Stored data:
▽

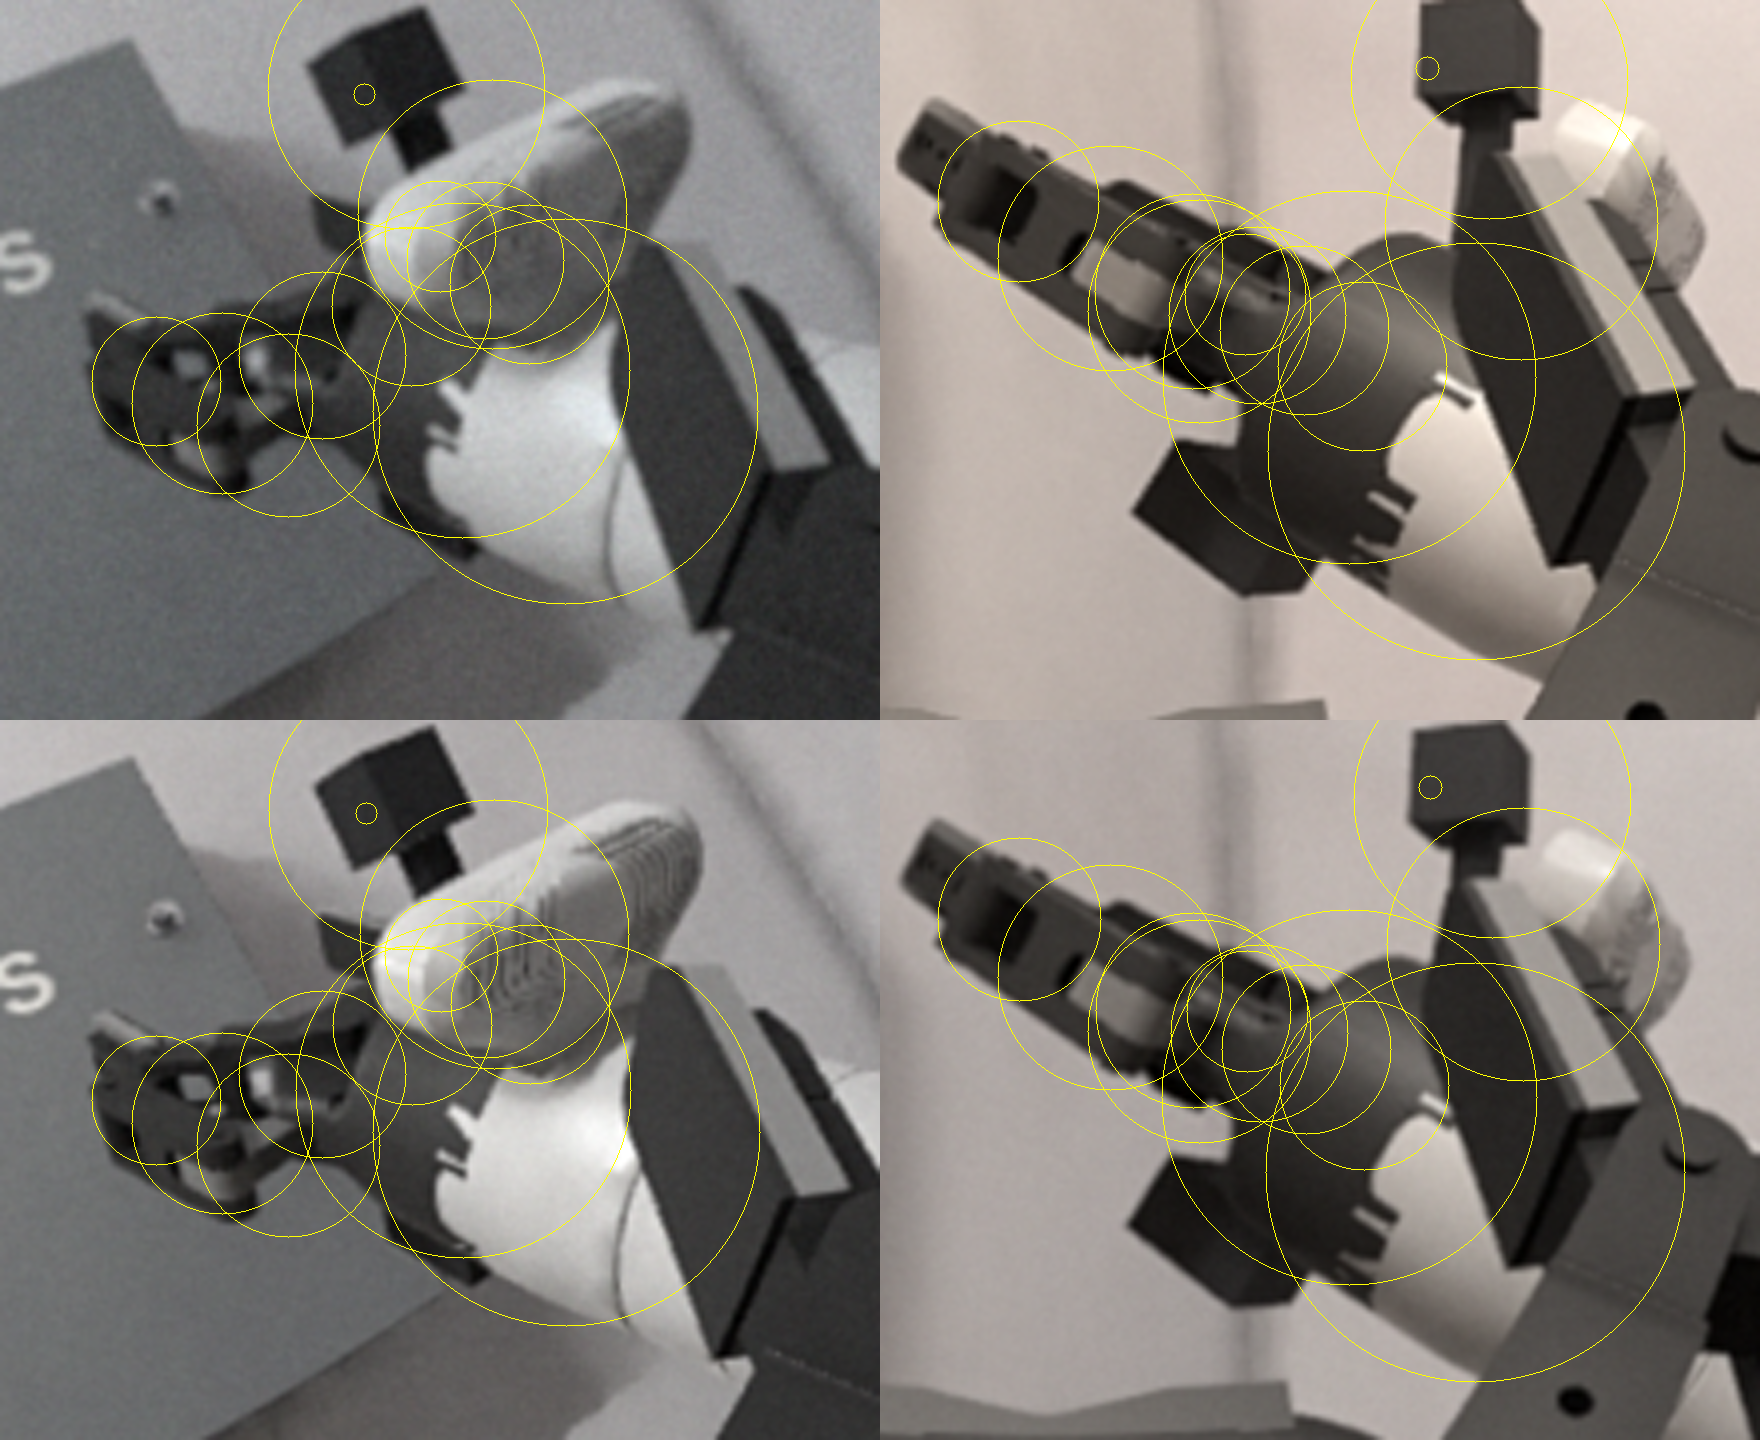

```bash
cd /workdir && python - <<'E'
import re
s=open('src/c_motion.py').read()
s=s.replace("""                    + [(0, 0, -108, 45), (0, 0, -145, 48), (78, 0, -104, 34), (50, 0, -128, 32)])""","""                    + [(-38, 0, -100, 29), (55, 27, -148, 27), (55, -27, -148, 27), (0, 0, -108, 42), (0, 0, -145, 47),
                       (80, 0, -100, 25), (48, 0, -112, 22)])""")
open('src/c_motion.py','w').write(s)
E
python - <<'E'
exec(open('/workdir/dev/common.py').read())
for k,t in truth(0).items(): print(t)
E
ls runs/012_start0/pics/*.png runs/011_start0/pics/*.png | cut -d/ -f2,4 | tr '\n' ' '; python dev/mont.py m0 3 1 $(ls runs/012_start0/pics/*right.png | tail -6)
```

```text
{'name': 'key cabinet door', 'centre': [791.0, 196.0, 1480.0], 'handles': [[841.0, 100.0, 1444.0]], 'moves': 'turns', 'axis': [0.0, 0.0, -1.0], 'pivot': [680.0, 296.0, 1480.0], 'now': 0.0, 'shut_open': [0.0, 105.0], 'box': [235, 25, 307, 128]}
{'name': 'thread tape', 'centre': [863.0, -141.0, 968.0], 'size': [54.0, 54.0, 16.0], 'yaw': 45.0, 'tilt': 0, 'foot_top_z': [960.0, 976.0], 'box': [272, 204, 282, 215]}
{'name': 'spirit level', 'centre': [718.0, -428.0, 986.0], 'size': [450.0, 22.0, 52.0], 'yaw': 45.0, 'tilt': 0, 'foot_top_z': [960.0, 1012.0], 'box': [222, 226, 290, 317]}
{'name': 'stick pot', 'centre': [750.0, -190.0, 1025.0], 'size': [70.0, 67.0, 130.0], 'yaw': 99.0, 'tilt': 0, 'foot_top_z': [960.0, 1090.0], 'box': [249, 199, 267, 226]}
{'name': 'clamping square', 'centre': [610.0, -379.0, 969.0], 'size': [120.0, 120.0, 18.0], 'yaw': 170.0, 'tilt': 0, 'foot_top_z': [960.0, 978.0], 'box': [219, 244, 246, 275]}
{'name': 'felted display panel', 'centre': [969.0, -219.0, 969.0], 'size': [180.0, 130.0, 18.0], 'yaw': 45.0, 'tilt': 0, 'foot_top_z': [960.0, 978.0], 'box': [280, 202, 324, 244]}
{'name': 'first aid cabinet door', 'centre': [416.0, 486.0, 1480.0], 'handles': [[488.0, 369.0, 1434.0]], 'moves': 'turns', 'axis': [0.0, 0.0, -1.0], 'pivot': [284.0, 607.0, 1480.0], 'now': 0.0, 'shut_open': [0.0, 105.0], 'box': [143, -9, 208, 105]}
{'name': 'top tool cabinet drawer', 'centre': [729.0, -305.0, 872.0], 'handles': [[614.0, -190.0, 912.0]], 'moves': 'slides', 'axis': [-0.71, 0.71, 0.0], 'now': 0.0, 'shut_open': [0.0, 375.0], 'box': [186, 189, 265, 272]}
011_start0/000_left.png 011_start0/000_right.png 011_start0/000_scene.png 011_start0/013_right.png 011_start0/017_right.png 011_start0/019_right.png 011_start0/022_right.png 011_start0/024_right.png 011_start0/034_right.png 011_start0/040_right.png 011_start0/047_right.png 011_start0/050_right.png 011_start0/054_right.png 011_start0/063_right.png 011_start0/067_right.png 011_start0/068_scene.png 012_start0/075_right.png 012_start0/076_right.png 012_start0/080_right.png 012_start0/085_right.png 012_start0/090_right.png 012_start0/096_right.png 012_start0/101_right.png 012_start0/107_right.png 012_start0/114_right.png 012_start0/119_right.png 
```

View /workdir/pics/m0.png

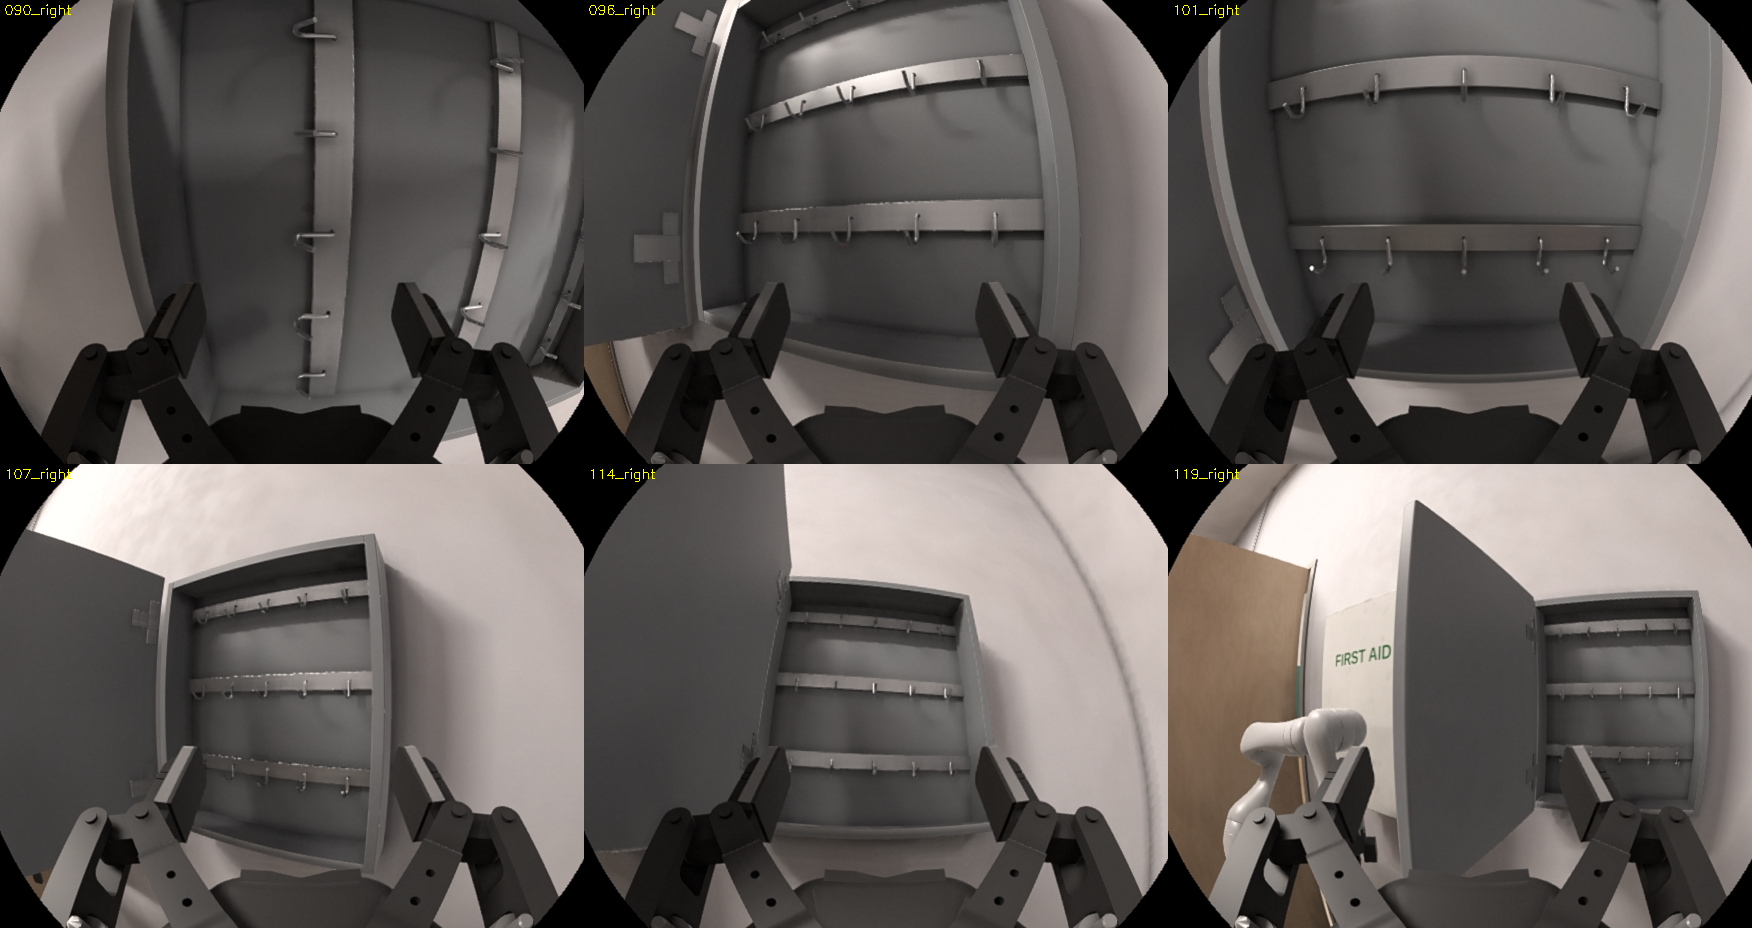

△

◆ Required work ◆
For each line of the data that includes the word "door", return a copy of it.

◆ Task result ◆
{'name': 'key cabinet door', 'centre': [791.0, 196.0, 1480.0], 'handles': [[841.0, 100.0, 1444.0]], 'moves': 'turns', 'axis': [0.0, 0.0, -1.0], 'pivot': [680.0, 296.0, 1480.0], 'now': 0.0, 'shut_open': [0.0, 105.0], 'box': [235, 25, 307, 128]}
{'name': 'first aid cabinet door', 'centre': [416.0, 486.0, 1480.0], 'handles': [[488.0, 369.0, 1434.0]], 'moves': 'turns', 'axis': [0.0, 0.0, -1.0], 'pivot': [284.0, 607.0, 1480.0], 'now': 0.0, 'shut_open': [0.0, 105.0], 'box': [143, -9, 208, 105]}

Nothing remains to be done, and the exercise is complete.